For a moment her face stayed absolutely frozen, and he thought she was going to tell him to go to hell or something. Instead, she put a hand on the table, and it trembled. Oh, no. What was going on here? Was she Tom's girlfriend.

"I thought you looked like him," she said. "But I thought . . ." She swallowed and didn't say what she thought.
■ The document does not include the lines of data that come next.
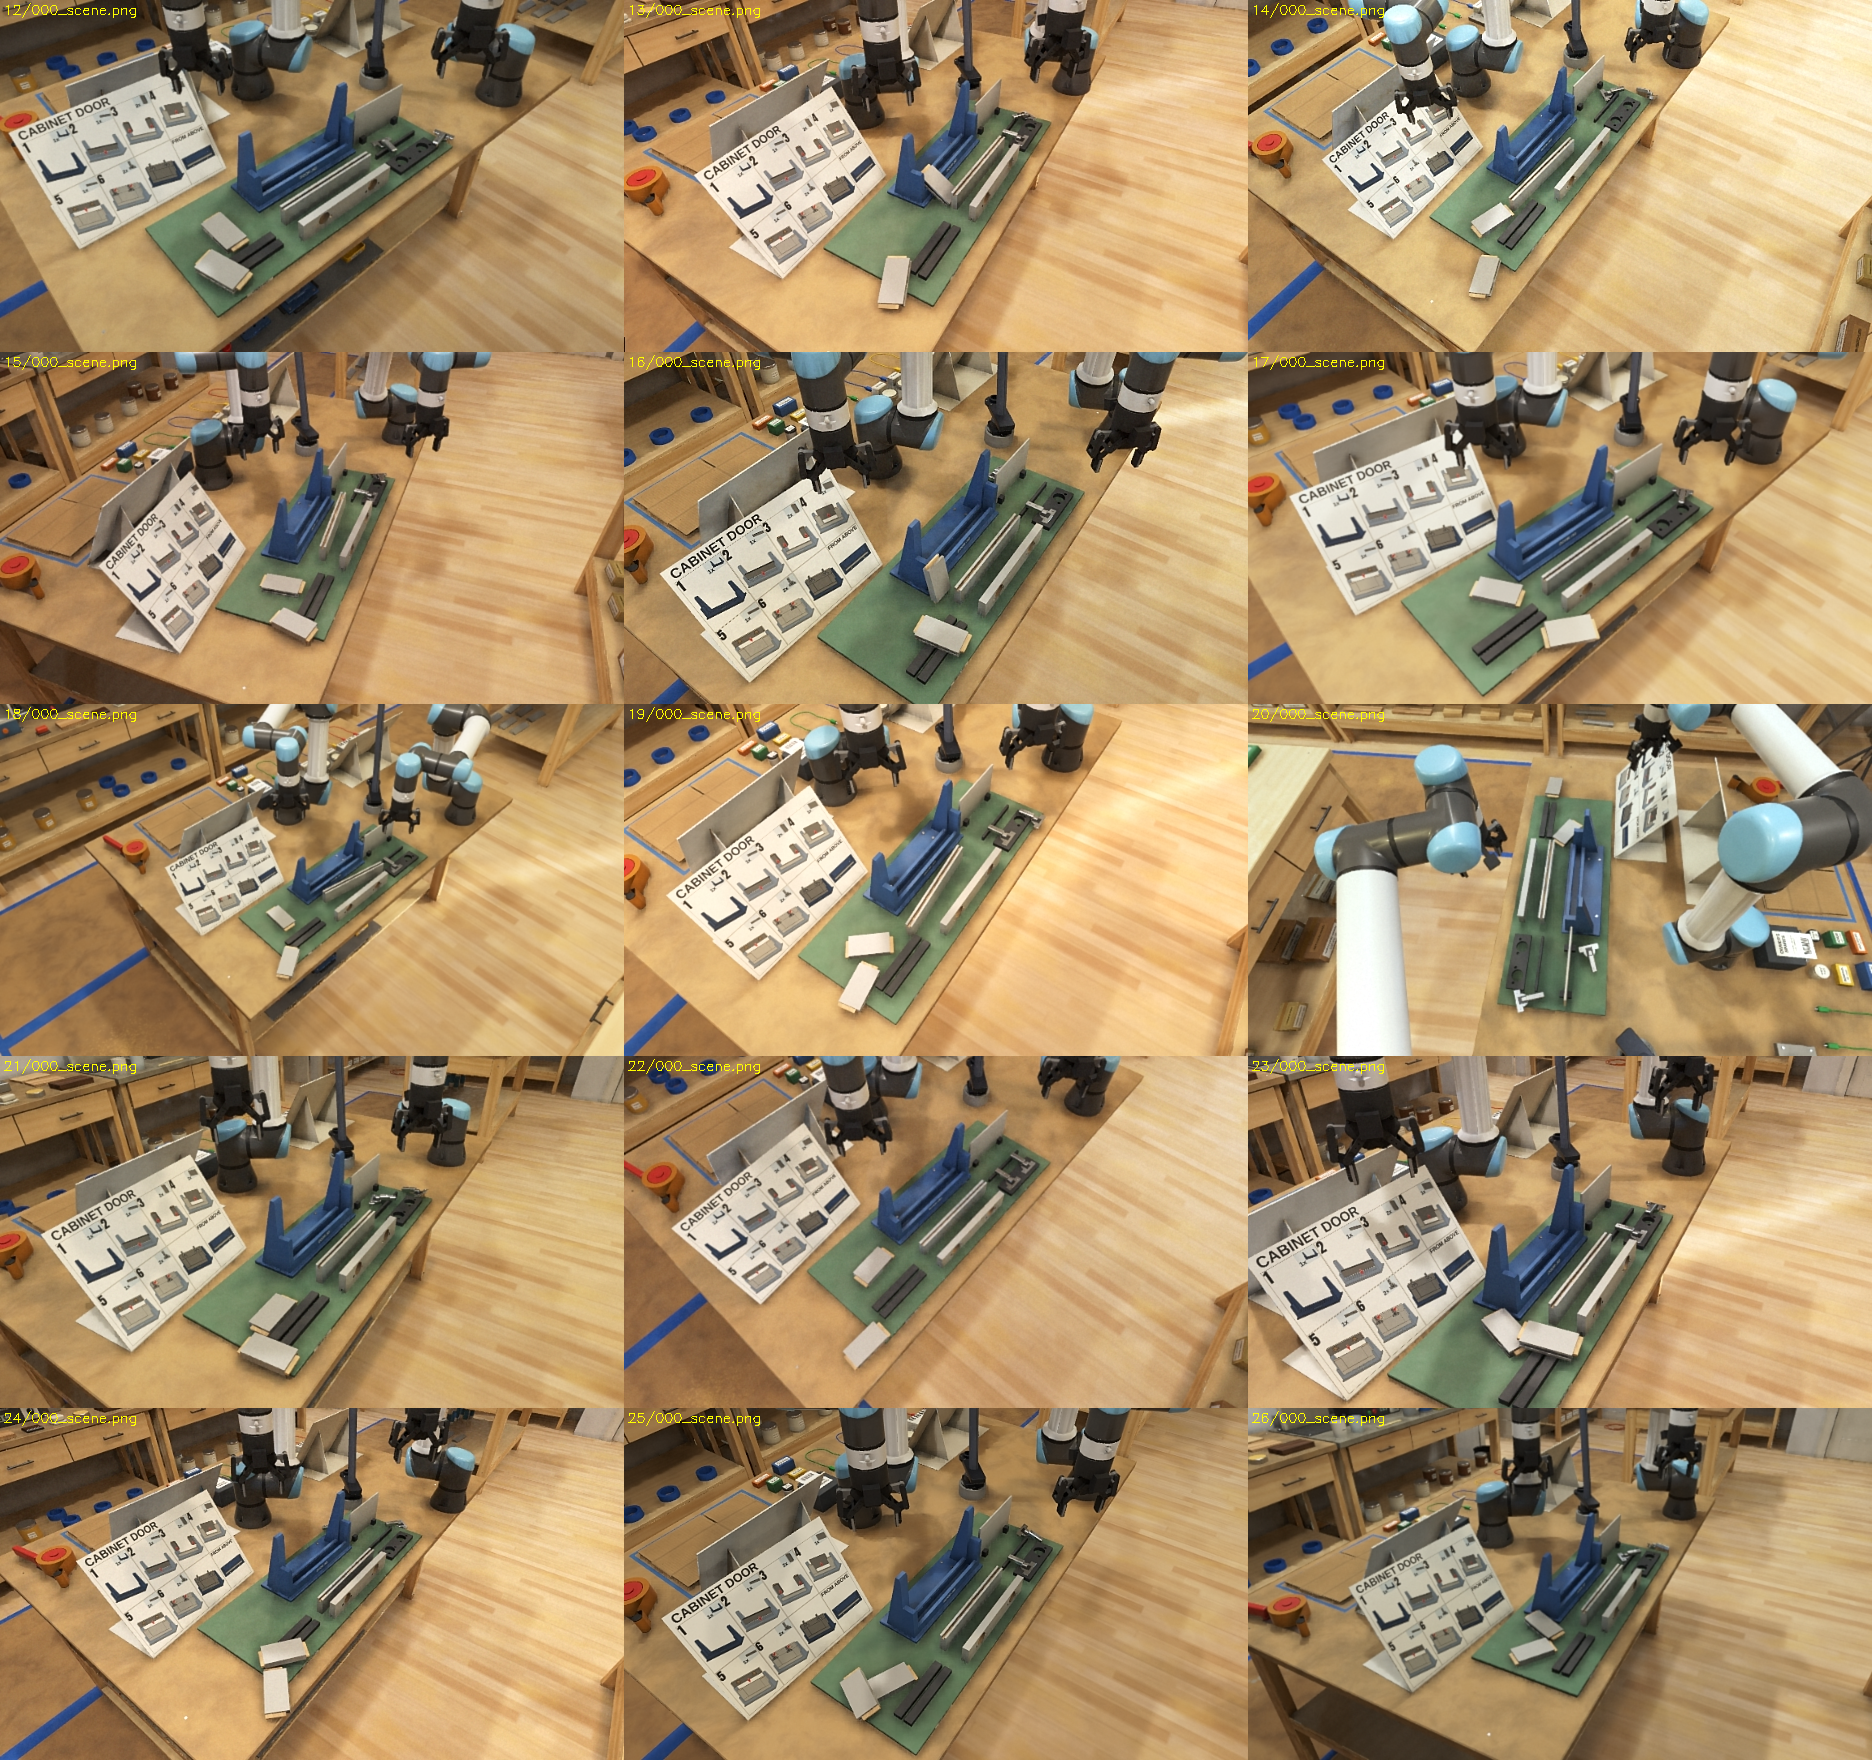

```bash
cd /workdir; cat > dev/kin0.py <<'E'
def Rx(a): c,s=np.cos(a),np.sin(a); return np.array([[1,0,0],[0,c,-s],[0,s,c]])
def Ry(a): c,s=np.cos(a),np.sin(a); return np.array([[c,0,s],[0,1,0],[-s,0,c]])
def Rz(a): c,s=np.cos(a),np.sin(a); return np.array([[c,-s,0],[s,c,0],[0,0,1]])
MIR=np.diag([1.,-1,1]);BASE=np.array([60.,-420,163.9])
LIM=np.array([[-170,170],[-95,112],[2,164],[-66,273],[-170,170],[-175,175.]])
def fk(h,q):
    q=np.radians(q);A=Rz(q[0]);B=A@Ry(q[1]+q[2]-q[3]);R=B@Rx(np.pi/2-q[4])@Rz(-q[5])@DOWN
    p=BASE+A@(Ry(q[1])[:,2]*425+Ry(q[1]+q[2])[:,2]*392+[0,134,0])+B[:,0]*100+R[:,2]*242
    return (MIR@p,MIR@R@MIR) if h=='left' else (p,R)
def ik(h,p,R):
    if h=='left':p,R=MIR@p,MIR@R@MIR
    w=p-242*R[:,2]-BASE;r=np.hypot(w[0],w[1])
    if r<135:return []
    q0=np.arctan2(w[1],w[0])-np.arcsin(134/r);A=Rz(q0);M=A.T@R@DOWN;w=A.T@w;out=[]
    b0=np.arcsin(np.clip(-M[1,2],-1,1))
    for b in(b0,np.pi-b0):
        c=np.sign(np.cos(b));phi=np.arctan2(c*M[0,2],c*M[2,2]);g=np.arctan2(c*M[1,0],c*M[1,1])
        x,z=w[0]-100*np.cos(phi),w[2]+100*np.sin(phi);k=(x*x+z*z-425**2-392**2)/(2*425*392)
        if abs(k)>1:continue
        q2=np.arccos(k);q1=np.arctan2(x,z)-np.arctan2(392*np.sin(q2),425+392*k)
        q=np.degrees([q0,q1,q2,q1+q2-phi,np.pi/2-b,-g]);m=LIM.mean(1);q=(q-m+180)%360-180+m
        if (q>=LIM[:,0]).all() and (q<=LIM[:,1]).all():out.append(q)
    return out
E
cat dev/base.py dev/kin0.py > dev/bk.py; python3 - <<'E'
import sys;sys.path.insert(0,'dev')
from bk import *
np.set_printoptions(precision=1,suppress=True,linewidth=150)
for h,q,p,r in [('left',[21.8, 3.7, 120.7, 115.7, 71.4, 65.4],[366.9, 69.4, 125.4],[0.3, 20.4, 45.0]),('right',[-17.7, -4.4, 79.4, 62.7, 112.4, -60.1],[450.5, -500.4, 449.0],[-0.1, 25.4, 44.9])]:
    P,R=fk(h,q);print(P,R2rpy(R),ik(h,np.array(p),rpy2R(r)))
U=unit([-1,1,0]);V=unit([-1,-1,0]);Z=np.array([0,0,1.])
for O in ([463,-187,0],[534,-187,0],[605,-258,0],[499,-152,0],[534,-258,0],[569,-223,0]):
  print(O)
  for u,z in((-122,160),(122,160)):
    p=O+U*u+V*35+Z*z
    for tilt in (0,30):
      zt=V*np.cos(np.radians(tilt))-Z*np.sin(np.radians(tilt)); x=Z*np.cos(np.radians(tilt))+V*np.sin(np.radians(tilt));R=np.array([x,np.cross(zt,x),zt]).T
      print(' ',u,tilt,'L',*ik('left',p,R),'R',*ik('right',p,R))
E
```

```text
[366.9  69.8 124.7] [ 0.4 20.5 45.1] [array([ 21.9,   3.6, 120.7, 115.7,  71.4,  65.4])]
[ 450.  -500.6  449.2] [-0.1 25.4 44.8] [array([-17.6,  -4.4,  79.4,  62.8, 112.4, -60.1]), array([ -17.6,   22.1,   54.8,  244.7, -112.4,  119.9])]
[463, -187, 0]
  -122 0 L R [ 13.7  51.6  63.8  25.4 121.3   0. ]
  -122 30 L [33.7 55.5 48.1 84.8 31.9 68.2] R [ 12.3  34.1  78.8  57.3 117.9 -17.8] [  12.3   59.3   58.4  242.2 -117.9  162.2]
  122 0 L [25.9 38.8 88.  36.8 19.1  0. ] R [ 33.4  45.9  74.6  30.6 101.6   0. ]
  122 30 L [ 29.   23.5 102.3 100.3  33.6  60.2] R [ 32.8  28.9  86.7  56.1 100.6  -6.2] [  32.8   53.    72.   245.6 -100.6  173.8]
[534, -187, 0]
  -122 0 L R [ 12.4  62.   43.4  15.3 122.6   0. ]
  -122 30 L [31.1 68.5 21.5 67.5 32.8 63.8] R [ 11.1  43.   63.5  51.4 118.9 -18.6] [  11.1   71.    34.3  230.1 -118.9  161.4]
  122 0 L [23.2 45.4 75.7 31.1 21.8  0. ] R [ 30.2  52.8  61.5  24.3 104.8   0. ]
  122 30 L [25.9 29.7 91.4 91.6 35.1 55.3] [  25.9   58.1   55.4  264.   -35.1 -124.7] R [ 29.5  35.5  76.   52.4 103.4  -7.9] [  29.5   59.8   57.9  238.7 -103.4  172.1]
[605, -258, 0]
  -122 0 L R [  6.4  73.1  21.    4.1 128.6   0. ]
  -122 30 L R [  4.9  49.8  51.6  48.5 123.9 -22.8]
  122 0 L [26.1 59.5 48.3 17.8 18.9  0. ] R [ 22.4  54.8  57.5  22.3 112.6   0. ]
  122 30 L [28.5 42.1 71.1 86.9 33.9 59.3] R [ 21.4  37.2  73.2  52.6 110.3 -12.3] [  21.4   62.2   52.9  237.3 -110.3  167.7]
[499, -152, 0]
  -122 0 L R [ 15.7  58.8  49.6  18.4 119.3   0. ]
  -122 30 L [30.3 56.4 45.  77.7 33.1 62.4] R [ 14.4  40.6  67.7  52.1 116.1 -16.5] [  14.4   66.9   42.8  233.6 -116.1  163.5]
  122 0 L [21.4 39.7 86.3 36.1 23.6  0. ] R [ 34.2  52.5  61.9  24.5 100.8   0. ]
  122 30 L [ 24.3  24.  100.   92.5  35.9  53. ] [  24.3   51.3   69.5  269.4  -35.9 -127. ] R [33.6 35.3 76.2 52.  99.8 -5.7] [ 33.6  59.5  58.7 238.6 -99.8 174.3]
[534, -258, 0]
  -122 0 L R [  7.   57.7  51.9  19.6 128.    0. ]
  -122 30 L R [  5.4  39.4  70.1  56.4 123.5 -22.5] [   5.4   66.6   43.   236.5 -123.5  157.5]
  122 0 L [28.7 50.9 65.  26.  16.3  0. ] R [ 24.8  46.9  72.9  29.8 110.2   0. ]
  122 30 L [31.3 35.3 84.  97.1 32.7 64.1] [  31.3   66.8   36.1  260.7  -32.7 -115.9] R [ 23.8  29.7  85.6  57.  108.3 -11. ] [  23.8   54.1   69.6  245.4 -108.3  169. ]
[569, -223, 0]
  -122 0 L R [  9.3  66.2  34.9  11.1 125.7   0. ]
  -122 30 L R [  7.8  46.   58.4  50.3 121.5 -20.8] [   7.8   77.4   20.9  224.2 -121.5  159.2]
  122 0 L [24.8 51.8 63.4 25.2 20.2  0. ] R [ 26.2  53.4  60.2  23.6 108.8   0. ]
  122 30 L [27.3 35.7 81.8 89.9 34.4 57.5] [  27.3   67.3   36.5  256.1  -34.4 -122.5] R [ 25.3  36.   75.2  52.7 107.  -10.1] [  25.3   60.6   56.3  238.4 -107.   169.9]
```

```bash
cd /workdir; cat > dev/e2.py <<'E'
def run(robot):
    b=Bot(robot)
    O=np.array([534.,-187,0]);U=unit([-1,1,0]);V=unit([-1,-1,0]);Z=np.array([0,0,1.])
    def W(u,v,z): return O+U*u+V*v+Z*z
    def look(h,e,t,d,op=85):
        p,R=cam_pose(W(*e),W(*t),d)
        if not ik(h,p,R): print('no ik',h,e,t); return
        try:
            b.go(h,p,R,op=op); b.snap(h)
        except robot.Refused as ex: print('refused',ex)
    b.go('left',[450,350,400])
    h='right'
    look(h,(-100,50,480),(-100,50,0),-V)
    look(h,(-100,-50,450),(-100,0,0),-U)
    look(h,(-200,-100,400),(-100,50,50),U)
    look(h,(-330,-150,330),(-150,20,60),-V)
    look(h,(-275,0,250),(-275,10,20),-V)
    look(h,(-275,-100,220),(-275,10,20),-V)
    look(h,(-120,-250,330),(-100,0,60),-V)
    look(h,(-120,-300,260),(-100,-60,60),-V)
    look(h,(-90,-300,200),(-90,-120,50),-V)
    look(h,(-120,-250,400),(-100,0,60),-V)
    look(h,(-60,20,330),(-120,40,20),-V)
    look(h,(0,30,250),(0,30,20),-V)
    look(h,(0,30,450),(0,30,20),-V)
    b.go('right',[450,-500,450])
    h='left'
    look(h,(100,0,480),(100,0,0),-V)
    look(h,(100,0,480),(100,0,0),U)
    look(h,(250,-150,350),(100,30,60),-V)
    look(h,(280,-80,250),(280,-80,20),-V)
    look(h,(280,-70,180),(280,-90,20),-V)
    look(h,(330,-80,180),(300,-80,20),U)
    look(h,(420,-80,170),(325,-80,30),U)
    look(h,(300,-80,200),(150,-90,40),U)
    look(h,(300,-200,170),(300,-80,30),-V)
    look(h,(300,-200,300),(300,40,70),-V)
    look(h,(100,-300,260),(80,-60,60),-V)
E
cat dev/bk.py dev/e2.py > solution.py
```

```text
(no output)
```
"I'm his father," Edward said, low enough that the gorilla behind at the grill wouldn't hear him. "My name is Edward Ormson. Do you know where he is?"

She opened her mouth.

"Kyrie," the gorilla said. And she looked around, as if wakening. People had come in while they were talking, and there were five tables occupied. And she was alone. Also, his dinner was now sitting on the counter, ready. She went to get it.

"I get out at five," she told him. "It might be easier to talk then."